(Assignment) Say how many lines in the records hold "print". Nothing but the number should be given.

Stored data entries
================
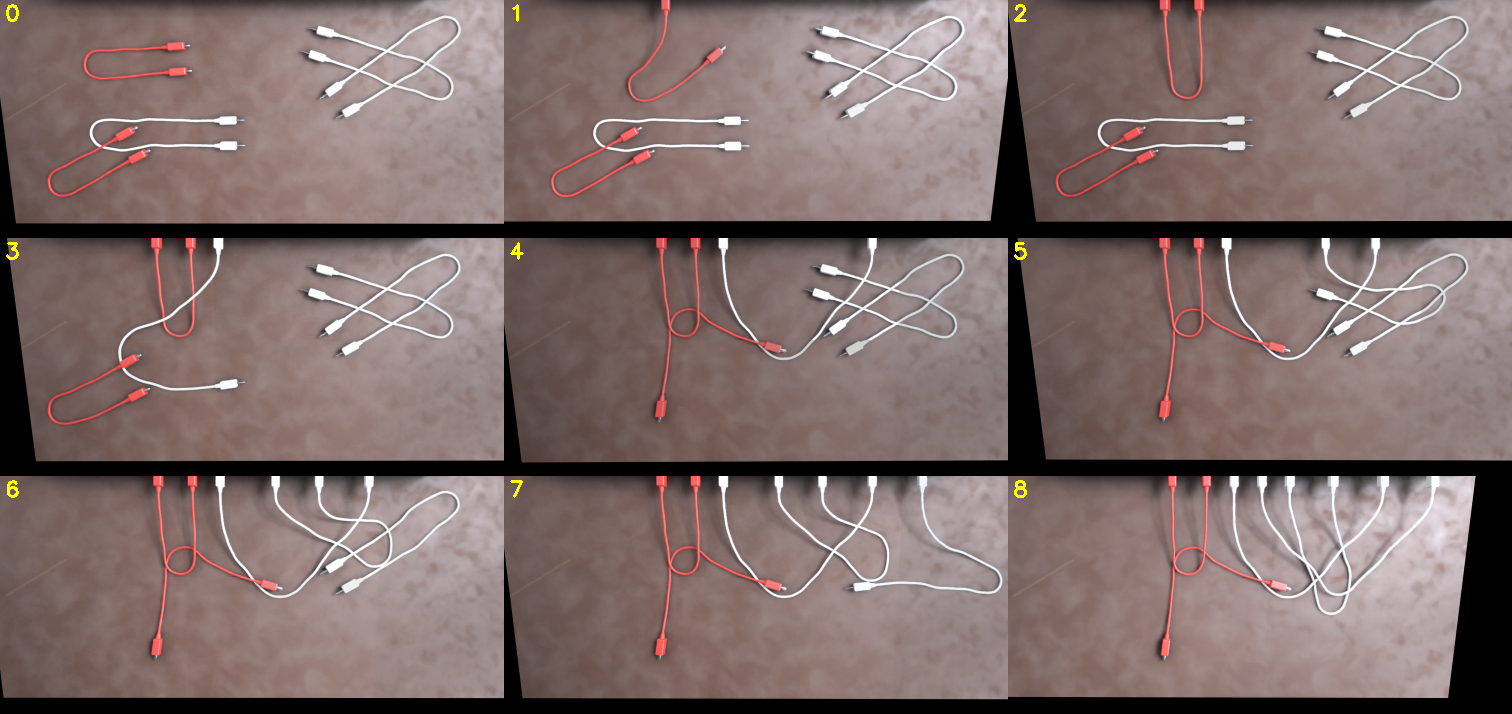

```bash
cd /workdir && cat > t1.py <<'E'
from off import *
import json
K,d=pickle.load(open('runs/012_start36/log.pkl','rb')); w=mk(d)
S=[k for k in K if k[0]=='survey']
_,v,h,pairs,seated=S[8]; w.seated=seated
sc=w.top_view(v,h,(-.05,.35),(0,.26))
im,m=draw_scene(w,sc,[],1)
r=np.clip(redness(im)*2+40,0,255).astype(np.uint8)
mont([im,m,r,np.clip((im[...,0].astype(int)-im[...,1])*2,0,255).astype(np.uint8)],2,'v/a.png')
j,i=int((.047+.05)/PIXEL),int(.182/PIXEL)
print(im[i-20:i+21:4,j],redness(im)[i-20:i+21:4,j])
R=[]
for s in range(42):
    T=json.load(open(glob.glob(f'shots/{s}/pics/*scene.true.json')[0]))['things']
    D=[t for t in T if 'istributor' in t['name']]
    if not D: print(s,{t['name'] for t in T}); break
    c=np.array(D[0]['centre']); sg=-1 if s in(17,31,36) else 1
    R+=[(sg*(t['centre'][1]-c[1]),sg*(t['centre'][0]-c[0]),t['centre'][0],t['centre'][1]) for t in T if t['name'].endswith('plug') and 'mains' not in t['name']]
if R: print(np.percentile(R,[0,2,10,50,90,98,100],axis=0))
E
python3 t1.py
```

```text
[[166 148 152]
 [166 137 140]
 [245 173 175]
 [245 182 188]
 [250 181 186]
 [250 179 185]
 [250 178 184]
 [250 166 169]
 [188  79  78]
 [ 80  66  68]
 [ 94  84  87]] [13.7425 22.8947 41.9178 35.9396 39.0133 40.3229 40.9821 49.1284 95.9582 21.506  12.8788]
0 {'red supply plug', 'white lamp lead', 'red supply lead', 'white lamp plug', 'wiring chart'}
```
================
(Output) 3